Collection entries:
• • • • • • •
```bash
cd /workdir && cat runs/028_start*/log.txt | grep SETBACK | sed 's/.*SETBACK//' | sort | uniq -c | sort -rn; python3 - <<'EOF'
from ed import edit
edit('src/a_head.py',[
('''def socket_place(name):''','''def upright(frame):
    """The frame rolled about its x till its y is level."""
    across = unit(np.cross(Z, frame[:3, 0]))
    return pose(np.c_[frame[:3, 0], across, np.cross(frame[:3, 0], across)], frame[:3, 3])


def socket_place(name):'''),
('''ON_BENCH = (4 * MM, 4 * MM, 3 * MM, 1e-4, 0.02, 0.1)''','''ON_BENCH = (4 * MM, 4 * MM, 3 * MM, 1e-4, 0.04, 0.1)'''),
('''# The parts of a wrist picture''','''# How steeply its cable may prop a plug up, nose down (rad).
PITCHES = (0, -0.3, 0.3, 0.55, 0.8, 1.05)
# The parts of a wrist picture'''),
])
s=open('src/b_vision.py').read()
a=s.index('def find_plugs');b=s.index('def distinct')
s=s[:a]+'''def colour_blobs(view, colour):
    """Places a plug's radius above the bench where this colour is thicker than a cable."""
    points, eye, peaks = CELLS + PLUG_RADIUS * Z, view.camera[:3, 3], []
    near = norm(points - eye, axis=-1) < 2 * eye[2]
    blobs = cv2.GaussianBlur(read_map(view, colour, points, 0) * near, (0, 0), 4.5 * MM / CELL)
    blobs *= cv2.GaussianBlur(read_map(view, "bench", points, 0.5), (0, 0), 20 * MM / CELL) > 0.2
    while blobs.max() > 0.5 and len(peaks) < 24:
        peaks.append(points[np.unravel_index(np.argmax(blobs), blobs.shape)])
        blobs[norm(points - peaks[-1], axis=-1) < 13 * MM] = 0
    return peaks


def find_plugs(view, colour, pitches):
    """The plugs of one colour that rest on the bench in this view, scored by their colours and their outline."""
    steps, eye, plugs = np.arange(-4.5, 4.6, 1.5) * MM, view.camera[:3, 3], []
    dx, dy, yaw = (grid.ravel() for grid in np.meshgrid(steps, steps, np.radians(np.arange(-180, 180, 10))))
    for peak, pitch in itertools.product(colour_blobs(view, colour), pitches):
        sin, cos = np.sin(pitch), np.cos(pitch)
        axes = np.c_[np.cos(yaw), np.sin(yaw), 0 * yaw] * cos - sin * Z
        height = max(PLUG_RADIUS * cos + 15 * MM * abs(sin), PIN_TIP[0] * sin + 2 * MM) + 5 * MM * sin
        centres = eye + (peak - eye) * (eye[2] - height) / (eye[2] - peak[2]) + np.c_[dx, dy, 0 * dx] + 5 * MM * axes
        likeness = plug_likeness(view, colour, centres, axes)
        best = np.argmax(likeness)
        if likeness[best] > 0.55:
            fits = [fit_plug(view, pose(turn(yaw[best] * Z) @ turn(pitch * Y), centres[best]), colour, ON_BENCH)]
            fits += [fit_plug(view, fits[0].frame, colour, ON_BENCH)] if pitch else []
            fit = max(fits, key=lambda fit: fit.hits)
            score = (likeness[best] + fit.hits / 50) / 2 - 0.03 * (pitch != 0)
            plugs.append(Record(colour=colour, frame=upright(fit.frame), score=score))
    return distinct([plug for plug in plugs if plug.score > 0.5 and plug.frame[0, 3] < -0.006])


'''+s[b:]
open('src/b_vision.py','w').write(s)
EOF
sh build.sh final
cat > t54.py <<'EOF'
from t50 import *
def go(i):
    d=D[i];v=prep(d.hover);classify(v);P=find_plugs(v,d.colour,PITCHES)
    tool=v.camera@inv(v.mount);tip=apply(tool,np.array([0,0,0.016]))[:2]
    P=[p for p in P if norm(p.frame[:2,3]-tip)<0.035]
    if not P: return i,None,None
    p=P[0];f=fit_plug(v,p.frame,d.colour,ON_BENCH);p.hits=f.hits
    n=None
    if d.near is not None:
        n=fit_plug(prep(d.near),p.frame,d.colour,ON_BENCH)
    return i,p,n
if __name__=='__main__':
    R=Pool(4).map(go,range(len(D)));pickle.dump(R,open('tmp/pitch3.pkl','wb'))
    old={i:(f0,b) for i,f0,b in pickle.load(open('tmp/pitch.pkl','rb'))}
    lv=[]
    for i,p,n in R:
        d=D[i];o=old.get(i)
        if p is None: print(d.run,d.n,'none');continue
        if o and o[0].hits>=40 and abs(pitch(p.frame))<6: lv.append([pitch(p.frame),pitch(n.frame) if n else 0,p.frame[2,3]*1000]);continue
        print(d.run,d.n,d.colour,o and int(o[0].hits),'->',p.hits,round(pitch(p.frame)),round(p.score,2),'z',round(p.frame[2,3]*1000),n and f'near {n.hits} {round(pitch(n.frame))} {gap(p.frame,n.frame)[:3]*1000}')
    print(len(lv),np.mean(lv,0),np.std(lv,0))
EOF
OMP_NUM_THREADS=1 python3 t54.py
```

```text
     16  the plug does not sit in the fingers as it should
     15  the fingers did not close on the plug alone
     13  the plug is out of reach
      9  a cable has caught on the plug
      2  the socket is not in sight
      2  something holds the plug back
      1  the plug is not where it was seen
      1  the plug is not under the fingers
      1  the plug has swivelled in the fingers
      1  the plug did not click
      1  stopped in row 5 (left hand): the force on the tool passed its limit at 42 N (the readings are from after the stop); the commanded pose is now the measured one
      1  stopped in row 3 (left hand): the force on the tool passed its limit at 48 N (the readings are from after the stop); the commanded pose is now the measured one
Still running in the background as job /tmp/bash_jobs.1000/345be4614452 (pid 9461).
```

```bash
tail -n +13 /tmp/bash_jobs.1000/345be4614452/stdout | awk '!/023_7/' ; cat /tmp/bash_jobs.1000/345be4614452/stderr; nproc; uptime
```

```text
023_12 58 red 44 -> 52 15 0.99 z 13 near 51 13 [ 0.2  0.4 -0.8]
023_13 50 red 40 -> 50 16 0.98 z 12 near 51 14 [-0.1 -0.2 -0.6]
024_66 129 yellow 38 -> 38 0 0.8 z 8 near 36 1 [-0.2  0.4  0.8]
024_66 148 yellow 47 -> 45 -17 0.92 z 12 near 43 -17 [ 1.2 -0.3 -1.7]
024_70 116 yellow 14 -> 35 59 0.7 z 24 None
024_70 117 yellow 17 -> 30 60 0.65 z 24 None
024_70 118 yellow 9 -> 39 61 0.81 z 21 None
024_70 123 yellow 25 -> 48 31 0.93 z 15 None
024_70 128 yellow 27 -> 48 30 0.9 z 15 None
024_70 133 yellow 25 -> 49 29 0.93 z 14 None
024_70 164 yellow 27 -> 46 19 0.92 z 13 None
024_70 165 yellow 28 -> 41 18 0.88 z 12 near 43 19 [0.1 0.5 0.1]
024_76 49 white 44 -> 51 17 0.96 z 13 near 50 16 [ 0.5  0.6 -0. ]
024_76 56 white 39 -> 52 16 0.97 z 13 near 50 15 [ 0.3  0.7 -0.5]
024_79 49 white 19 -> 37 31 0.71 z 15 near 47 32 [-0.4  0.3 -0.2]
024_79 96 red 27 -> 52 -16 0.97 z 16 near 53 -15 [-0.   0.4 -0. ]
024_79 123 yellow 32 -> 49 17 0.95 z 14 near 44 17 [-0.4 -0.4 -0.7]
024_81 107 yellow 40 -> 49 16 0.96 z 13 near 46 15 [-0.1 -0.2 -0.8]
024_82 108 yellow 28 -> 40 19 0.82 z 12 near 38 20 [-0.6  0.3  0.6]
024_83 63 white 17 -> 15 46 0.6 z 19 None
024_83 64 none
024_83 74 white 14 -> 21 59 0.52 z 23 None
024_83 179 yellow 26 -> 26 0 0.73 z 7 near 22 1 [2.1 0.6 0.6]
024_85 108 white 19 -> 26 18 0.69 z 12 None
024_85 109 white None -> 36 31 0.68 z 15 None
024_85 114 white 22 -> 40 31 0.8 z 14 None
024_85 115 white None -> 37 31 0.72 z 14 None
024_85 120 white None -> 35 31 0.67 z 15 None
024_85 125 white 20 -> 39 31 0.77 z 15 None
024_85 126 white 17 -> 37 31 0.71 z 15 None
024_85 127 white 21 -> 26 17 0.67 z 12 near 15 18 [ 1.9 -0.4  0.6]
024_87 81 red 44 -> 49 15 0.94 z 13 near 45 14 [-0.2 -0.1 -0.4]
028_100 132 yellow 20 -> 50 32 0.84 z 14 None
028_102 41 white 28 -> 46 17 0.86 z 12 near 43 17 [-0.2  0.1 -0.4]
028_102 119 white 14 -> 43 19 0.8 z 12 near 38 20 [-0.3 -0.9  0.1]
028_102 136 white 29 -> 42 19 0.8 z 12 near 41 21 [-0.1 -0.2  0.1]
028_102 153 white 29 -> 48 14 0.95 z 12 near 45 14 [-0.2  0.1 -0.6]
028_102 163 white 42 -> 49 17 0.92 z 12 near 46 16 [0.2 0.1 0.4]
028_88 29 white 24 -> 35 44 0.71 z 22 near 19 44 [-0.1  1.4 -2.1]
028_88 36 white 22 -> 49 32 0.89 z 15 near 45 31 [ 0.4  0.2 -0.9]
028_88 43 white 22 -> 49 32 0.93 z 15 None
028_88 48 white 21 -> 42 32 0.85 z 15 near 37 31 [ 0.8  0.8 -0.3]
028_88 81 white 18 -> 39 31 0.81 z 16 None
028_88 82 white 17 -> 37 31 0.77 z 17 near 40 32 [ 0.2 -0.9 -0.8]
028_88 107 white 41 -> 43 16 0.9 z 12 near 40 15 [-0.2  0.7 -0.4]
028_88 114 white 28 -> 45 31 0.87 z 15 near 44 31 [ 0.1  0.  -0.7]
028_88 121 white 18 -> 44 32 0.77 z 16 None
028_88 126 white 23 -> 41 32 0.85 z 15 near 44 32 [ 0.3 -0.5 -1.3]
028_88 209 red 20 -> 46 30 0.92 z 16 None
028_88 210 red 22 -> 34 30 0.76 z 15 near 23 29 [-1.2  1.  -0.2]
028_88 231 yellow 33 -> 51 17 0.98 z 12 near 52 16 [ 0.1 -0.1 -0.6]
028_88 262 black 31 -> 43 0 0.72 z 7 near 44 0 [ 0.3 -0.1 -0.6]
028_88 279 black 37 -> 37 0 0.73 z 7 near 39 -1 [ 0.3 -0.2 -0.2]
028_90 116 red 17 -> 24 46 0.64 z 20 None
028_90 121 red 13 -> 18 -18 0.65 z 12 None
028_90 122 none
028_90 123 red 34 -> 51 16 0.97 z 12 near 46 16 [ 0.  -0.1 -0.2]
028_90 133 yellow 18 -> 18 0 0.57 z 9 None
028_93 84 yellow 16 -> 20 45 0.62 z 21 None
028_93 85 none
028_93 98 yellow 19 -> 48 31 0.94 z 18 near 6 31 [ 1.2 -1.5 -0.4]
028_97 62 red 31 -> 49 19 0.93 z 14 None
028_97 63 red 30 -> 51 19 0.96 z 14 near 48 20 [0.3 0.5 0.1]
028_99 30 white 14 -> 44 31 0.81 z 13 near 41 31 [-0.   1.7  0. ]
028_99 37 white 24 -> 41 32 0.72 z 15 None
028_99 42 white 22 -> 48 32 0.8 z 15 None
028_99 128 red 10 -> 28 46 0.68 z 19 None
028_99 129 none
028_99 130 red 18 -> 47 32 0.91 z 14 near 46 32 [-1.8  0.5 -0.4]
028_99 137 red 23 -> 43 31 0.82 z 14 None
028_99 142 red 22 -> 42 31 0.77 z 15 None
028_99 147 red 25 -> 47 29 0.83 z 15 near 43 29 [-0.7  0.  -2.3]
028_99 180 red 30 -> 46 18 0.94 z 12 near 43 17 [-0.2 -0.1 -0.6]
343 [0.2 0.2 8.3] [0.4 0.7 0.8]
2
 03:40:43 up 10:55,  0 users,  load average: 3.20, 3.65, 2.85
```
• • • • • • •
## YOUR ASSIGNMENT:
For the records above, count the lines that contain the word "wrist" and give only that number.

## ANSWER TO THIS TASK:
2